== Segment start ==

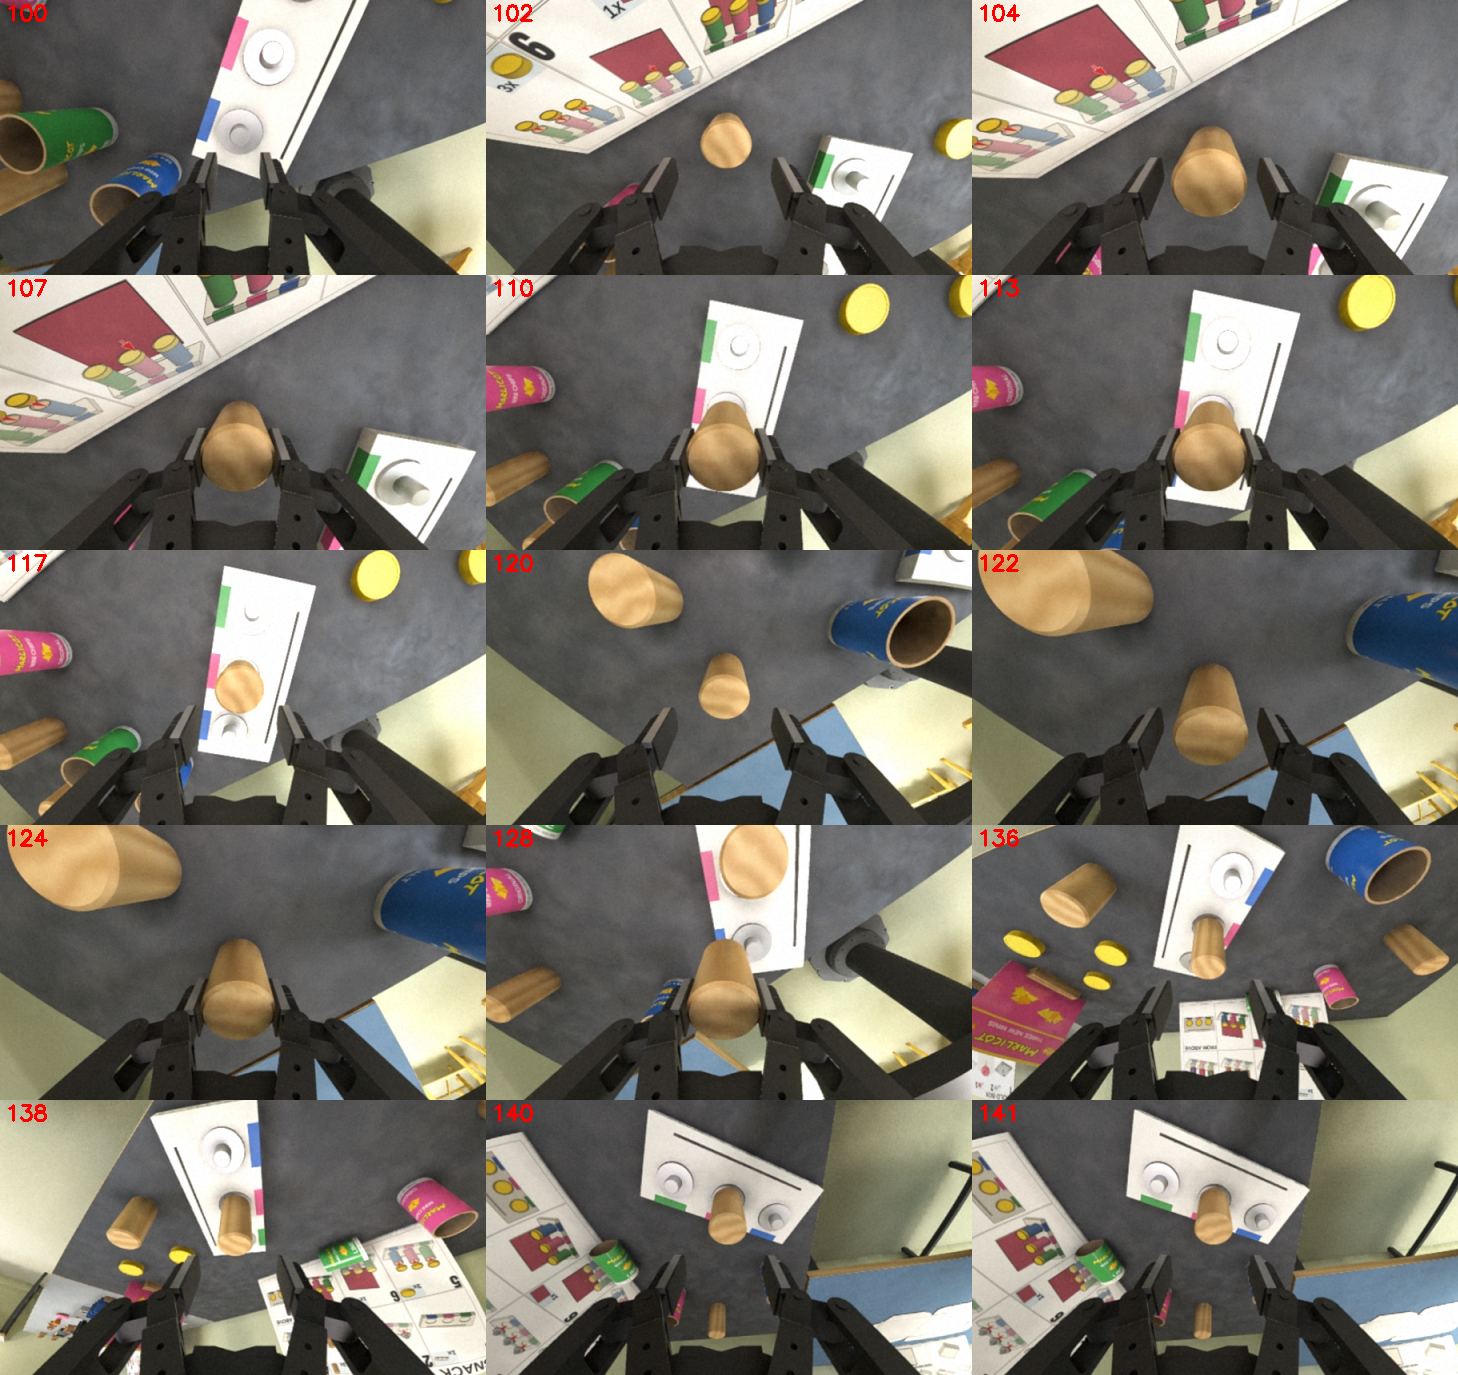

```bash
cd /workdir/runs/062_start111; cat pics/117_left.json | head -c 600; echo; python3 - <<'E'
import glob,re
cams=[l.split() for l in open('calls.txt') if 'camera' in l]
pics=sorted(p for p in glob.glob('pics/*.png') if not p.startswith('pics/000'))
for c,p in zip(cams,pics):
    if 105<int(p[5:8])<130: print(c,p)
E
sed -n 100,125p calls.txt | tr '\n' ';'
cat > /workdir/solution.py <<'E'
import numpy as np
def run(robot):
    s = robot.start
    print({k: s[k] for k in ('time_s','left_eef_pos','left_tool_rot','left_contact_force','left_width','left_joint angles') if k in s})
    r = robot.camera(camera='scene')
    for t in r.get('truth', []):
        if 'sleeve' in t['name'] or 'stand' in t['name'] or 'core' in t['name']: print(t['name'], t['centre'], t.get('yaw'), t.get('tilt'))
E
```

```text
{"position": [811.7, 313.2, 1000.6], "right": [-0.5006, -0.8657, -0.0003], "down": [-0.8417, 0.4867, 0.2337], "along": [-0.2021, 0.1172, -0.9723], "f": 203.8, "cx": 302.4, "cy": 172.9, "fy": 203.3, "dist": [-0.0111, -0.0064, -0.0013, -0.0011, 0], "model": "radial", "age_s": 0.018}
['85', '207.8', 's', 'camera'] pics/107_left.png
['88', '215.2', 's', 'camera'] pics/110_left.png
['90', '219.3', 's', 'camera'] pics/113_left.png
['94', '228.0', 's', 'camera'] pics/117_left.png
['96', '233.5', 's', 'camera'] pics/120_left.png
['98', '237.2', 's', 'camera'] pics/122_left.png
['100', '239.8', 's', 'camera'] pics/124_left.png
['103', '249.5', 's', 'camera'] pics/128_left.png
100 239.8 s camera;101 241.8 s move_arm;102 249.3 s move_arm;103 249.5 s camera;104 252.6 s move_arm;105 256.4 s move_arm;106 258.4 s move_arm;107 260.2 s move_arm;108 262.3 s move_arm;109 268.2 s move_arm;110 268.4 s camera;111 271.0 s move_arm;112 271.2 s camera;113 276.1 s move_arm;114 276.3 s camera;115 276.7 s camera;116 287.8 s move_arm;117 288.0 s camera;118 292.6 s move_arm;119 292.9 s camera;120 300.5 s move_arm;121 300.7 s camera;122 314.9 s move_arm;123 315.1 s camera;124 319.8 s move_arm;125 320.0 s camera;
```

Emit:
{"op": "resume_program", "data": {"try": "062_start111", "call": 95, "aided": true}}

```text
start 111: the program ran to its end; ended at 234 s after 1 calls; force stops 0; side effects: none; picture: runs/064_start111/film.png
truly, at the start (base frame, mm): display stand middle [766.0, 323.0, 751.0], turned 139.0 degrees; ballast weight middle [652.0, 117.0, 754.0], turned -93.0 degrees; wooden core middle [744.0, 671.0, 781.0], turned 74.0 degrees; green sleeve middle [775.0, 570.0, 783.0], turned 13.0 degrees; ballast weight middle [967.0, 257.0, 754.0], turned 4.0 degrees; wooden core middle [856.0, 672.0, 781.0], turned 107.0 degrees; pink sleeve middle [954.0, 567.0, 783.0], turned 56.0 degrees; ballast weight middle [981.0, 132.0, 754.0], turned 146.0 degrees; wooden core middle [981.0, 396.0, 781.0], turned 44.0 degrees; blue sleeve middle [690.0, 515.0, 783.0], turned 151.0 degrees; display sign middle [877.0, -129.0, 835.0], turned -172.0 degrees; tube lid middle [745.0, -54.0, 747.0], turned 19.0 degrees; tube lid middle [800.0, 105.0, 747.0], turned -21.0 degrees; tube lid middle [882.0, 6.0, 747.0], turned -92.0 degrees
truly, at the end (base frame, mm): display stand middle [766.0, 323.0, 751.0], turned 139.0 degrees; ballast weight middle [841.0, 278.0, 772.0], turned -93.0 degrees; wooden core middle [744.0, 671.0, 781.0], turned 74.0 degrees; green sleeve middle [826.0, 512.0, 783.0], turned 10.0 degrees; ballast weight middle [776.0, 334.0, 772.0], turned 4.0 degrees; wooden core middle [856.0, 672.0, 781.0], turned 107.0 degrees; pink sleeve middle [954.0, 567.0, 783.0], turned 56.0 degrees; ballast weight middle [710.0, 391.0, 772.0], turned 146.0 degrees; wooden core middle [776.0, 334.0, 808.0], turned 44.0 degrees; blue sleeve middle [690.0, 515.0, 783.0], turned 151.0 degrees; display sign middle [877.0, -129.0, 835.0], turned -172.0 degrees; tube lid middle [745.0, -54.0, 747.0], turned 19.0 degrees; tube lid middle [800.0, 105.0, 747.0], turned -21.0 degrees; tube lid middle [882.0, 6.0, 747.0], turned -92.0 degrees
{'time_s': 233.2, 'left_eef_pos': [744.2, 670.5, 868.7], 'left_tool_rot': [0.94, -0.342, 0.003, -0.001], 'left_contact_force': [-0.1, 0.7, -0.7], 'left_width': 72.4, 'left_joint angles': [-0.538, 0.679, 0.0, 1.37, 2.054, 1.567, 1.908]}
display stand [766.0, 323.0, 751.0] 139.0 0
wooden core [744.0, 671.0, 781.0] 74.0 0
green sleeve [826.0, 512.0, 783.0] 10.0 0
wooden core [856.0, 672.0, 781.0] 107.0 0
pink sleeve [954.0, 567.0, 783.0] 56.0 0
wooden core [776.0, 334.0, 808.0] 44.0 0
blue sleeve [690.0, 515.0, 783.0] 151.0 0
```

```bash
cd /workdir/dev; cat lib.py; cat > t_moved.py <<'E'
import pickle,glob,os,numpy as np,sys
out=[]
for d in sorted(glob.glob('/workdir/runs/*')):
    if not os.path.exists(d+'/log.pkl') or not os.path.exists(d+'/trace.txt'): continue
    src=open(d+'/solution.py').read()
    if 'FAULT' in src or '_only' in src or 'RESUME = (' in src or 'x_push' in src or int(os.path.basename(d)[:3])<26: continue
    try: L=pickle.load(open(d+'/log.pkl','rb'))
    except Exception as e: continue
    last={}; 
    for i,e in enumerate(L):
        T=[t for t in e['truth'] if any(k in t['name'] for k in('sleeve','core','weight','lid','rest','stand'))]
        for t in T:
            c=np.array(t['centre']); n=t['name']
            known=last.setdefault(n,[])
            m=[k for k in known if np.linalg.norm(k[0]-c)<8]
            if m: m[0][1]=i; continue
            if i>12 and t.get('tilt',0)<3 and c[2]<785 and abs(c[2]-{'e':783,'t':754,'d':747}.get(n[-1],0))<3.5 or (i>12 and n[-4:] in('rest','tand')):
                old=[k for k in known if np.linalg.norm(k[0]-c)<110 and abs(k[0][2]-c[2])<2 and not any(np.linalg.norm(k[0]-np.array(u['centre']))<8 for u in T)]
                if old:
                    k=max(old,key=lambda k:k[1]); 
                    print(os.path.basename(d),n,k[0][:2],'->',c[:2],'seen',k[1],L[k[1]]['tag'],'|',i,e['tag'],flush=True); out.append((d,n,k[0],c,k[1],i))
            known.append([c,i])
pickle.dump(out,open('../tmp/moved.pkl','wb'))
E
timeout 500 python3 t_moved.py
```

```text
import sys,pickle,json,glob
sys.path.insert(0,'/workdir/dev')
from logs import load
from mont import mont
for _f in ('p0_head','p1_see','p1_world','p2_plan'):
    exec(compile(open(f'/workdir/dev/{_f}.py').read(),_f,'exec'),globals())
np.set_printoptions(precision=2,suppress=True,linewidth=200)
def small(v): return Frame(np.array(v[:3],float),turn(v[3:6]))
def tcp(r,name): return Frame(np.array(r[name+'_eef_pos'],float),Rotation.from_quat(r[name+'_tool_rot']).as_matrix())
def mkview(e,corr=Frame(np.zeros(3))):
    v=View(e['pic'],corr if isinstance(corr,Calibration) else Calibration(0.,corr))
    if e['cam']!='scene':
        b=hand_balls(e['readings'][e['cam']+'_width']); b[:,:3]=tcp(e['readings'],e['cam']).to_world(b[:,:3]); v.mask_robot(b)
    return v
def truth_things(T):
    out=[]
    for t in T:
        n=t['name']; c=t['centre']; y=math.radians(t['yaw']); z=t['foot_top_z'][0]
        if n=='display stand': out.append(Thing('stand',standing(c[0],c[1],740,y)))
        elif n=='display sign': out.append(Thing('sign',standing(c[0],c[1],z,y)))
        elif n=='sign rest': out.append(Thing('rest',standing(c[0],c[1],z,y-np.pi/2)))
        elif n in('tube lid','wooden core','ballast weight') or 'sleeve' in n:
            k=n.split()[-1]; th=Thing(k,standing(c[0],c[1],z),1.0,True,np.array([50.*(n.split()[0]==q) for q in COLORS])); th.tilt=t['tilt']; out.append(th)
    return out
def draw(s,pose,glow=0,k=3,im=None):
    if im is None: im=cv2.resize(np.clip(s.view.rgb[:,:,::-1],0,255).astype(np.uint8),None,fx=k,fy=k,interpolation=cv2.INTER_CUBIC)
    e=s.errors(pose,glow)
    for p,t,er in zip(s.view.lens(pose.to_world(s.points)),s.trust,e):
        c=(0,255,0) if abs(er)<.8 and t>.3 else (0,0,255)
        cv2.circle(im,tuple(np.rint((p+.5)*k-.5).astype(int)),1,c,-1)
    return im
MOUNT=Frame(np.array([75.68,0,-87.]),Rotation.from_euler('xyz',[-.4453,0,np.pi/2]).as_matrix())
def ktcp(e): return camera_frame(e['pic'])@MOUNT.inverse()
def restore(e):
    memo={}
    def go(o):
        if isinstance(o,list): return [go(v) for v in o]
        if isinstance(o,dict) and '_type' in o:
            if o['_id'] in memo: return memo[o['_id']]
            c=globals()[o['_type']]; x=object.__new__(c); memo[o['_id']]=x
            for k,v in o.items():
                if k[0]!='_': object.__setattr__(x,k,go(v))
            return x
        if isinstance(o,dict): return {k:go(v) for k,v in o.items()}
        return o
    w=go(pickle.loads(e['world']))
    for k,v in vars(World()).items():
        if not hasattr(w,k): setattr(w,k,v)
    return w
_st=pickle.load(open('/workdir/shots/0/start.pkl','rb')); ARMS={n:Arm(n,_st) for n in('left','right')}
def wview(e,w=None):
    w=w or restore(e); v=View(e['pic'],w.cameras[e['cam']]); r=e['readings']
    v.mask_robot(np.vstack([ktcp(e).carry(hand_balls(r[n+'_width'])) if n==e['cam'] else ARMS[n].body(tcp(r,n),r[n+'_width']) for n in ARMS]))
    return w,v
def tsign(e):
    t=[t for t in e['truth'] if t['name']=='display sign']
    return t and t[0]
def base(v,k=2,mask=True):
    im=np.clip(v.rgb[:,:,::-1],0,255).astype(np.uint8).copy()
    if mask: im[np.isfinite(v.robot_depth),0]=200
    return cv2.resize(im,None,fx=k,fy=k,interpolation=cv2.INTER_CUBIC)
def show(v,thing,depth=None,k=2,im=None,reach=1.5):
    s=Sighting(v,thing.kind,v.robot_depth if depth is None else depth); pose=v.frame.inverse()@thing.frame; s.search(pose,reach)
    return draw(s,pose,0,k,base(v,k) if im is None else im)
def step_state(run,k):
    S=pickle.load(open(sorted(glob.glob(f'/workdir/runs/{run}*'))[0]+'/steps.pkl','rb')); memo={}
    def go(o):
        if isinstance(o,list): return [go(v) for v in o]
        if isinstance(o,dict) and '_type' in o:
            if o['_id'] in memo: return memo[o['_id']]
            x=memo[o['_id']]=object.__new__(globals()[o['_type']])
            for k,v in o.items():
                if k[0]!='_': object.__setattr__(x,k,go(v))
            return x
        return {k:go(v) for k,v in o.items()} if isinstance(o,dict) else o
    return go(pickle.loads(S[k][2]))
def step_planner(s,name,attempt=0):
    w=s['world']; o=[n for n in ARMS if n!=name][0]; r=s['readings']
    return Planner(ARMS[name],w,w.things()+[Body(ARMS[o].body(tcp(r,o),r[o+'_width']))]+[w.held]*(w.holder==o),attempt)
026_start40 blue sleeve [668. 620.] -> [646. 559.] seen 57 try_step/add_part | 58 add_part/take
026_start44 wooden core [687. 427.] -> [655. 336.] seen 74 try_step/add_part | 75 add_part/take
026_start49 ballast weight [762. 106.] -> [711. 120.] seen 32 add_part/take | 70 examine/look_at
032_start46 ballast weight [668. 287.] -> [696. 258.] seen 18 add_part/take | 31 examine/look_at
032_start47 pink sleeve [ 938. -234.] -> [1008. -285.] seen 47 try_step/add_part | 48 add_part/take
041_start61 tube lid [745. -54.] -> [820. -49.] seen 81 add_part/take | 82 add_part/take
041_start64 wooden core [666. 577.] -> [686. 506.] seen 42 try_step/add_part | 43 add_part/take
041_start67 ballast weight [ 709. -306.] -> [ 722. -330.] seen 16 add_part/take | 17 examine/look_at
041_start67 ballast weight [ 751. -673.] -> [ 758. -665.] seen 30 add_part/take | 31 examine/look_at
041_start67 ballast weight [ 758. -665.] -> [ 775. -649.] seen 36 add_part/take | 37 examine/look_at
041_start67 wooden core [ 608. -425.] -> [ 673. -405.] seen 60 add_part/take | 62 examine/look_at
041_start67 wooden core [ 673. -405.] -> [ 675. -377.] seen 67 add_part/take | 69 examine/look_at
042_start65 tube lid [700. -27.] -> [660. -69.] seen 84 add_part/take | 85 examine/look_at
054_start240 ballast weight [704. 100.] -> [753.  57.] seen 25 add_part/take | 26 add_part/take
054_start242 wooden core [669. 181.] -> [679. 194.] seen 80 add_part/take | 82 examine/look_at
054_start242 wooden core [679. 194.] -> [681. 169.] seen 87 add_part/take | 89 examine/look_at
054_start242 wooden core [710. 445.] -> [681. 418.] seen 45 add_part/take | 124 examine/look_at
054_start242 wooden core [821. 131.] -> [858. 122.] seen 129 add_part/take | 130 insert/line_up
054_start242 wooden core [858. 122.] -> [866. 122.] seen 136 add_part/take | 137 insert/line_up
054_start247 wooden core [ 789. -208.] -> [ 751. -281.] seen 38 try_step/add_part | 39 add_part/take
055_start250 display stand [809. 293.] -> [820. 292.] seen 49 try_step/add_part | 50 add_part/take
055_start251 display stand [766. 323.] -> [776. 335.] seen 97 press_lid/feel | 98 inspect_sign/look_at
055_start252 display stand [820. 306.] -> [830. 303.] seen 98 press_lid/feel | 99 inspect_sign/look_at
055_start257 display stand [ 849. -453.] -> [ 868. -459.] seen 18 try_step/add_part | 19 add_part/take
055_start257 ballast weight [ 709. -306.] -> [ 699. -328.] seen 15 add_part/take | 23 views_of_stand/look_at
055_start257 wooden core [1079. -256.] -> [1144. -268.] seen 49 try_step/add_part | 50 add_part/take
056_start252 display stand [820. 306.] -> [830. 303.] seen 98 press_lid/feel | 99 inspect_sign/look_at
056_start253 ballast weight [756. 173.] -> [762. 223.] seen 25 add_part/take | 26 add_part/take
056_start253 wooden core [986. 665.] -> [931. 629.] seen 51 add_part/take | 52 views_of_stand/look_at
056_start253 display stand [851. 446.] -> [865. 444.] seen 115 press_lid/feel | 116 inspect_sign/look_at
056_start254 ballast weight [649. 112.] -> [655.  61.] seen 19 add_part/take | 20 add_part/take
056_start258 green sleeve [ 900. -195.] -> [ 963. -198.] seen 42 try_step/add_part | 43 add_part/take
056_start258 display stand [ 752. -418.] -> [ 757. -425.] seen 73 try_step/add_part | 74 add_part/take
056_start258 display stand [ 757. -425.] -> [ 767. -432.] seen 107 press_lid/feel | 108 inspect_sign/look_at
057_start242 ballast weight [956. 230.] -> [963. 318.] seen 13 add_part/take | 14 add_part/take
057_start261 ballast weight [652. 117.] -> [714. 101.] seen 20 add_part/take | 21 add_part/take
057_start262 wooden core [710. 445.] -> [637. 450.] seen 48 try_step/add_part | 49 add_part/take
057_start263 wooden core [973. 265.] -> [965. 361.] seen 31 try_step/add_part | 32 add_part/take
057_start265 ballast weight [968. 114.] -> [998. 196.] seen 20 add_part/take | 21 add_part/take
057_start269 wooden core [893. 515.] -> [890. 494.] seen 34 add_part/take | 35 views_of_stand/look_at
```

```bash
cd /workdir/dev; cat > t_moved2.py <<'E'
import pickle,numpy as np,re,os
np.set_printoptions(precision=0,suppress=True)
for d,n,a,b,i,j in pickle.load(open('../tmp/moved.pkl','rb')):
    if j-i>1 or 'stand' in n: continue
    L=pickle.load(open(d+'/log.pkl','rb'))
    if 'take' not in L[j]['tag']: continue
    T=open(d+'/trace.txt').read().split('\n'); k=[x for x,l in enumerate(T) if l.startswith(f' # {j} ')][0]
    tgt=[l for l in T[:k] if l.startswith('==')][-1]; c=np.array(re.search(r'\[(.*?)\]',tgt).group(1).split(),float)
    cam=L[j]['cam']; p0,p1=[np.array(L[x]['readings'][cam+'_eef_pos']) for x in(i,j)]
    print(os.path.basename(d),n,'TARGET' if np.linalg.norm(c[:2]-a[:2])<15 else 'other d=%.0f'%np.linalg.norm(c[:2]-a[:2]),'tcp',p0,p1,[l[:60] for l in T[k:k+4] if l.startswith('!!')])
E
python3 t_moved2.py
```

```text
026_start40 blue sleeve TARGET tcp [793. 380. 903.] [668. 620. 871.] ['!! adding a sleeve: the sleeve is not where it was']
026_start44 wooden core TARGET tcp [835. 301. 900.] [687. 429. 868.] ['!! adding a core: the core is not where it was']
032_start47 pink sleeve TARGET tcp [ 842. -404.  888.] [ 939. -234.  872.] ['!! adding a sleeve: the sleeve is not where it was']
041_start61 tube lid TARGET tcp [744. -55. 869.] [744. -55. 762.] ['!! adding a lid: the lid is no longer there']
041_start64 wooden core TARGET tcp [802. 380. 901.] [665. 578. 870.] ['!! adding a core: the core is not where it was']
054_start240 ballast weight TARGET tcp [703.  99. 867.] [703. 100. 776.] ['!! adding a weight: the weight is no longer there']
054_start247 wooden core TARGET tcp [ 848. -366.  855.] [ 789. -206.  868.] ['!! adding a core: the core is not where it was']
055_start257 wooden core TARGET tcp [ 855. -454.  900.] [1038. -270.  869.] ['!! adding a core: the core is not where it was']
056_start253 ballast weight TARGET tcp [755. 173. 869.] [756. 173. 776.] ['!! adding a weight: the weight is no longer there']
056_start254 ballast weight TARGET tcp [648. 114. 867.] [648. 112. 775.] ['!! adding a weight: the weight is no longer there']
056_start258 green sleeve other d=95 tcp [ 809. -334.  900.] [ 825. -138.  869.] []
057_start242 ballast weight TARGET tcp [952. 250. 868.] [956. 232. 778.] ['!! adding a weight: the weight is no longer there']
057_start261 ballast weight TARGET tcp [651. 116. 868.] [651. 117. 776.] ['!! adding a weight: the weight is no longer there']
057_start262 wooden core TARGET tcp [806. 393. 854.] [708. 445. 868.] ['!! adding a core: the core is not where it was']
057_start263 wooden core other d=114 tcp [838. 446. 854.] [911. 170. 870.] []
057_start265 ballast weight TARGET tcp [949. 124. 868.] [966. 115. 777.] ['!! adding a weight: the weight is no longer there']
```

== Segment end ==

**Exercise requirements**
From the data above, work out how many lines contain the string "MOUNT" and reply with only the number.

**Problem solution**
2